When I was in college, one of my writing professors rushed into class looking harried and almost delusional. He was under a deadline for his book, and it wasn’t going well. To top that off, his wife’s father had just passed away and his family was grieving. He burst through the door, set down his pile of papers and books, looked at us, and said very solemnly: “If you guys want to be writers, you’re gonna have to make some serious sacrifices.” He went on to tell us how he wasn’t able to travel to his father-in-law’s funeral because of his upcoming deadline.

I’ve never forgotten that. I was horrified. He couldn’t be there for his wife when she needed him because of a book deadline? I didn’t understand, still have a hard time with that one, but at least now I’ve been writing long enough to understand more about the sacrifices writers must make.

For some of us it’s a financial sacrifice. We could be making more money (or at least some money) at a real job. Then there’s the whole sacrifice of time. We’re traveling to conferences, hulling ourselves up in the basement or the office or the local Starbucks laboring over our stories and articles.

The time and money is hard to give up, but for me the most difficult sacrifice is the results—the manifestation of what I’m striving for, of what I’m longing to communicate. I really struggle with sacrificing my dreams and letting God recreate them to be what he wants to fulfill his purposes.

It’s hard. I have a vision for those stories. Hopes and dreams for what they will accomplish. How they will change lives. They are so dear to me and I want to make sure they reach their full potential. Like Madeline L’Engle says in her book Walking on Water, “Art is communication, and if there is no communication it is as though the work has been stillborn.”

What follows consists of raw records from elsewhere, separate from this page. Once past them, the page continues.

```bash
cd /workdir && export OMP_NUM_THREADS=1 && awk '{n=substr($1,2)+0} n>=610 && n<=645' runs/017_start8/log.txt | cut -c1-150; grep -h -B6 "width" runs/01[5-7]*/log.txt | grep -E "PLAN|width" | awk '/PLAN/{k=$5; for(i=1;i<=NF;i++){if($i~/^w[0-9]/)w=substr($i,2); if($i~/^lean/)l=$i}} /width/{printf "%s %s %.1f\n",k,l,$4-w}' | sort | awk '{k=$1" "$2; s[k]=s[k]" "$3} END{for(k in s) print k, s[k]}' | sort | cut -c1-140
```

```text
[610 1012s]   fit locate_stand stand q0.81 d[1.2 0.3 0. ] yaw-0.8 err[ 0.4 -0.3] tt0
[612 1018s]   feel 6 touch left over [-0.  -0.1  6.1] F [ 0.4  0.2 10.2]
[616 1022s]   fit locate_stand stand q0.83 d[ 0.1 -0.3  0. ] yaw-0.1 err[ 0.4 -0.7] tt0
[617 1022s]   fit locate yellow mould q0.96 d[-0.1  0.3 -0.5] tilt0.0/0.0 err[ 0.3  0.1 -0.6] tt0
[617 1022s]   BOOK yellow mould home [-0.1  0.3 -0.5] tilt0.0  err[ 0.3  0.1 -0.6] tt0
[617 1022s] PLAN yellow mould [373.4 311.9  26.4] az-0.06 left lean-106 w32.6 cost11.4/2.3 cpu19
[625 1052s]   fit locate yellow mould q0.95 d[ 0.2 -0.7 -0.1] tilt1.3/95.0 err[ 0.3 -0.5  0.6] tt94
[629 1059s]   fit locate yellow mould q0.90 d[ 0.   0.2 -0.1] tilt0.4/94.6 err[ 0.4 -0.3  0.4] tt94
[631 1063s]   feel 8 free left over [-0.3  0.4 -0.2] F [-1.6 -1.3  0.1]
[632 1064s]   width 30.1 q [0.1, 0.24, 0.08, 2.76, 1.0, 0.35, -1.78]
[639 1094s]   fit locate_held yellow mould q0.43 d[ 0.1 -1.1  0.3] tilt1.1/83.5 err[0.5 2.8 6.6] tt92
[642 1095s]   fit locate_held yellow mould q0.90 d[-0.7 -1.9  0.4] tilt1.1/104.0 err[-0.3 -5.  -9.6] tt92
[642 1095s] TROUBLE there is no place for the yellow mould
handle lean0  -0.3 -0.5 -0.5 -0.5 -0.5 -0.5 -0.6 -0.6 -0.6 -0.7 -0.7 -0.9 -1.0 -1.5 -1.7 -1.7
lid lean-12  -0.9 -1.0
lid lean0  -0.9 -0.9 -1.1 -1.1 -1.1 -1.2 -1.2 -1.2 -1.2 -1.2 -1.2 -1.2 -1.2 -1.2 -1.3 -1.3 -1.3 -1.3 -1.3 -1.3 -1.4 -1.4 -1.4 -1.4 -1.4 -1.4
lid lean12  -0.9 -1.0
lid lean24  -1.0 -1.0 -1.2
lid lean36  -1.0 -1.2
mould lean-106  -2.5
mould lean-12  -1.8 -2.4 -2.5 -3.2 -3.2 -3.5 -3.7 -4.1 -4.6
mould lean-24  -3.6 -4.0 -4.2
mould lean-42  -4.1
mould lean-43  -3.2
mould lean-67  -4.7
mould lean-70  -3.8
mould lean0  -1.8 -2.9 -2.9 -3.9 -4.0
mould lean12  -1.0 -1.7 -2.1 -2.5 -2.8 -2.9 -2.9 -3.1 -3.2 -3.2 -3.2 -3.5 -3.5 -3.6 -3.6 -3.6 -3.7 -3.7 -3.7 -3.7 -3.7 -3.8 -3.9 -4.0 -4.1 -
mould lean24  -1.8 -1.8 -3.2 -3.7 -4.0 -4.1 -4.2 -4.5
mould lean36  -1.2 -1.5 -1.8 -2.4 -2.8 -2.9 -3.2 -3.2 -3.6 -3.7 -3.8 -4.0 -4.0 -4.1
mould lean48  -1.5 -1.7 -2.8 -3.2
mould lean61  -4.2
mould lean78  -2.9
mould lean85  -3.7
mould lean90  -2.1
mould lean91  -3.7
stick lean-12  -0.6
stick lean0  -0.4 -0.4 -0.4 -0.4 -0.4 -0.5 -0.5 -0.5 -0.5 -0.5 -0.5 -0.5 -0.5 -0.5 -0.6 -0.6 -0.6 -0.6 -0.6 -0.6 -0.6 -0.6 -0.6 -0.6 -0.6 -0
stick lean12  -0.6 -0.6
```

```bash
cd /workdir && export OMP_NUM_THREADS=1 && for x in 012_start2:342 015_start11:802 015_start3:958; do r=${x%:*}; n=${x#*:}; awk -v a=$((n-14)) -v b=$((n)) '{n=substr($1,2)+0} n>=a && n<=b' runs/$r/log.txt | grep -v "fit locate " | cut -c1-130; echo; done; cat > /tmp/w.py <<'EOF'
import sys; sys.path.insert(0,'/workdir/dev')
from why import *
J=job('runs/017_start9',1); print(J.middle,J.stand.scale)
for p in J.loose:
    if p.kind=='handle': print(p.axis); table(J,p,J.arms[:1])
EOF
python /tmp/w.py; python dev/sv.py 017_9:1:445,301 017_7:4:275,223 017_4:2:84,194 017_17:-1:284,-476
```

But even stillborn stories have a purpose. That’s why we have to take the words we write, the love and passion and purpose behind them, and lay them down at God’s feet. We don’t know what will come of them, whether they will ever amount to anything other than a reflection of what’s in our hearts. We can’t control who reads them, or if anyone ever does, but a story does not have to be published to glorify God. When we write those words and tell the stories that burn within us, we are being obedient. We are glorifying God. The most painful sacrifice is largely internal. We must offer up our pride, our sense of wanting to accomplish something, of wanting to hold a printed book in our hands, and let God own our stories just like he owns us. Maybe they won’t get published, but they will serve a divine purpose. They already are.

1 comment:

Paula said...

This is so true. Lots of sacrifice, but most things worth giving our life to requires sacrifice.